Most of Closer is focused on these machinations, represented as if Alice is only buffeted. Whether you understand the duplicities as reflections of callow egotism or earnest passion, the film cleverly cuts around in time and relationships, not considering motivations so much as causes and effects — hurt, revenge, desire, recklessness. Too often, these seem connected to familiar, even banal, presumptions about gender roles: men worry about property, women about commitment. Most tediously, everyone becomes unnerved by Alice’s profession pre-Dan, namely, stripping. This leads to titillation, judgment, desire, and commerce all around.
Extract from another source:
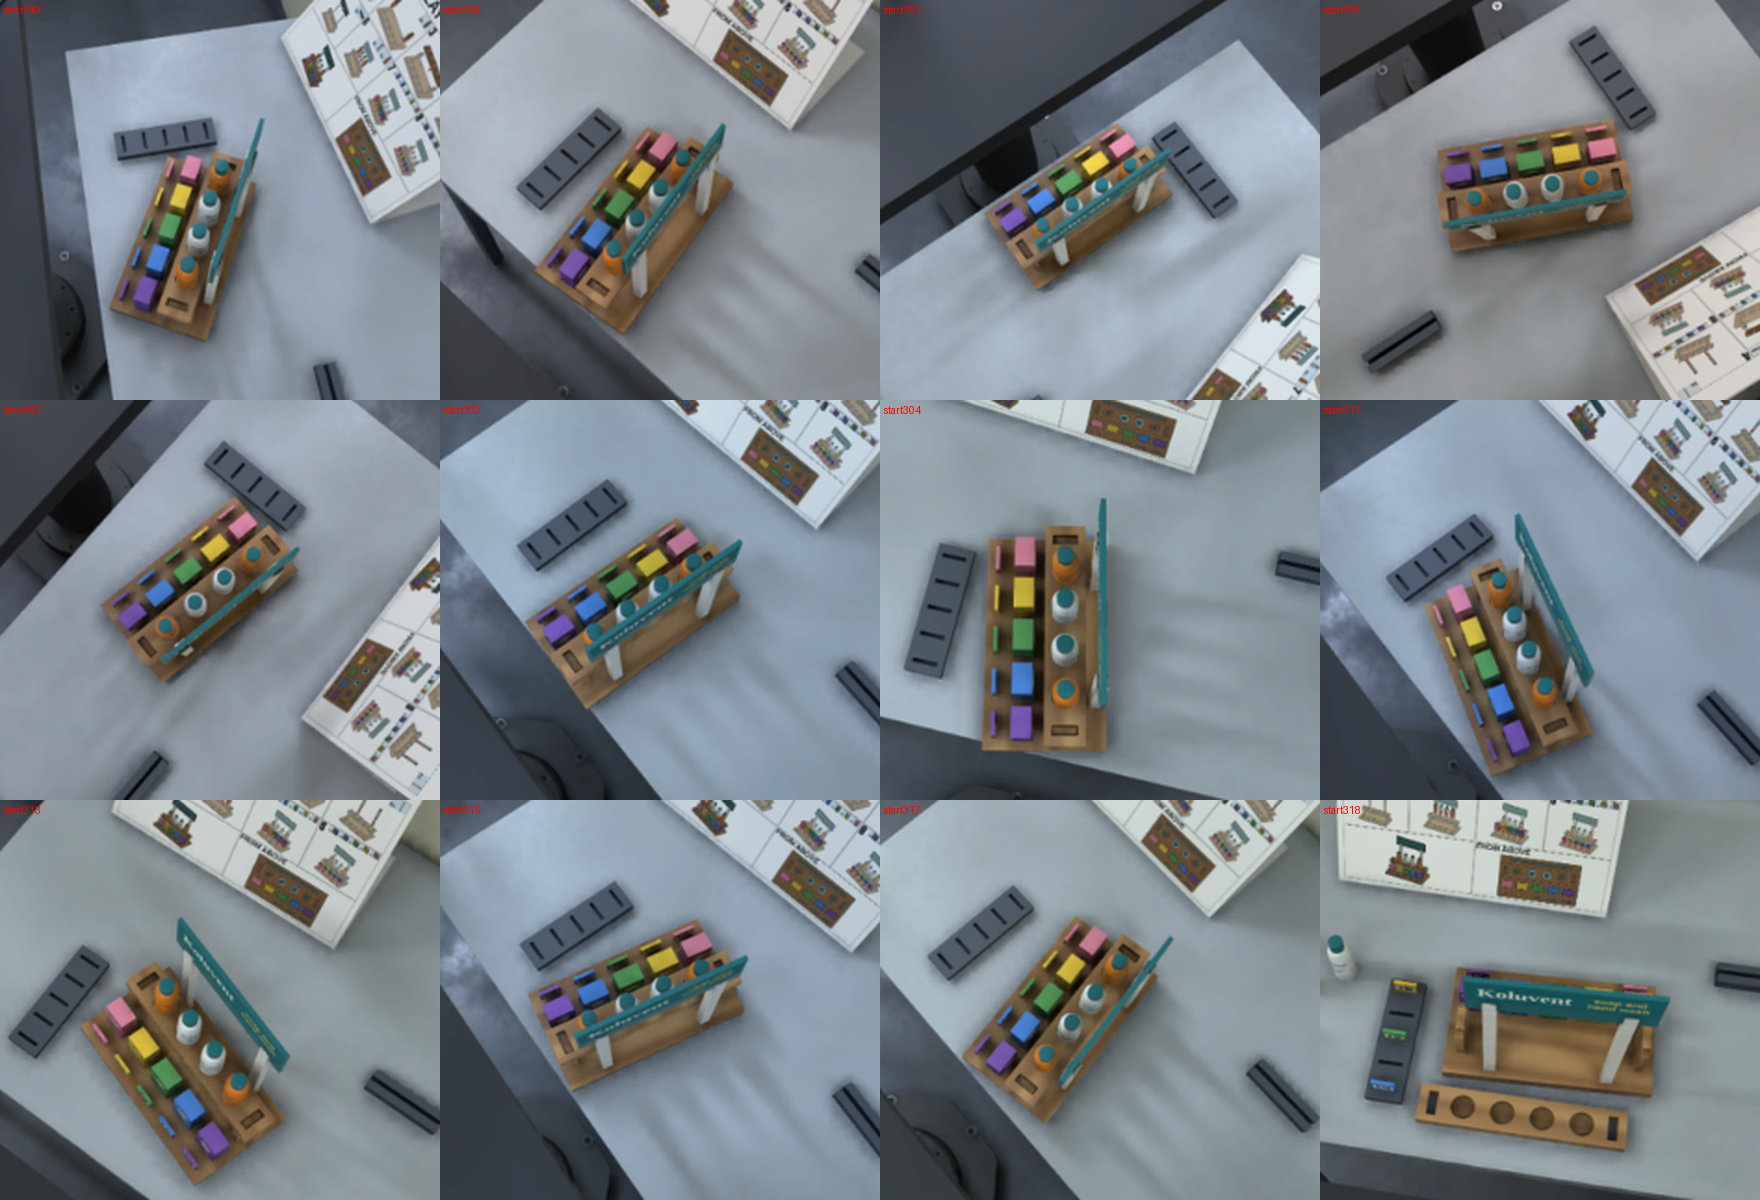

This concern with stripping (made metaphorical as well as literal, as the characters reveal themselves piece by piece) becomes acute when the film cuts ahead to Dan’s brief moment of potential career success. Inspired by Alice’s stripping stories (those she tells him, anyway), he writes a novel, and his publisher sends him to get a promotional portrait photo taken by Anna. He flirts furiously and she returns the volley, though their exchange is less convincing than stagy. She explains that for her exhibits, she only shoots “strangers,” he asks if he’s a stranger, and she says, “No, you’re a job.” They kiss. Enter Alice, coming round to fetch her man. He departs, leaving the girls to sort out their sudden and painful rivalry.
As Portman and Roberts underplay their taut emotional fixes (Portman was nominated for an Oscar for her work in the film), it becomes clear that Alice has secretly overheard the flirtation. When Anna offers to take her photo — Alice being more of a stranger than anyone else in sight — they use a conversation about Anna’s art to discuss stealing lives, lying and cheating. All the while, Anna shoots Alice, both evasive and truthful at once, a striking, final image of Alice’s tear-streaked face, just turned from the window’s gray daylight punctuating the game they’ve been playing and denying simultaneously. The film never recovers from or repeats such brittle poignancy.
This even though Owen brings some welcome darkness as Larry. Aptly, he enters via the internet; seeking sexual distractions on his hospital office machine, he’s enticed by Dan to meet him (posing as a girl who wants to sit on his face) in an aquarium. Here he meets Anna, who figures out Dan’s prank and hardly minds, even if Larry is bothered, at first (“Why do I feel like a pervert?”). Much to Dan’s dismay, Anna hooks up with Larry, a masculine sort who tends to hulk in doorways and adore his woman wholly. While Alice feels increasingly rejected, Anna wearies of both men’s competitive investments in her sexual activities. “Men are crap,” she tells Dan on their first meeting, and she never appears to think otherwise, even as they act out their simultaneous devotion to and disdain for her, as a woman, that is, an object to be claimed.
All the cheating and avenging leaves Alice looking forlorn. This especially during one of the film’s designed-to-outrage set pieces, when Larry goes to see her at the London strip club where she lands following her break-up with Dan. Their confrontation in a “private room,” lays out their limits. Demanding that she confess her “real name” (her supposed stage name being “Jane”), he also wants to know if she “wants” him, as they are at that moment, fellow dumpees, and he’s feeling vengeful if not precisely desirous.
Tossing money at her, staring up at her mostly naked body from his customer’s sofa (and eventually, into her vagina), he grumps: “You think because you don’t desire us, you’ve won?” She poses, coy as she’s paid to be, before she answers, “It’s not a war.” You’d like to think that Alice is right, even as Closer insists that it is.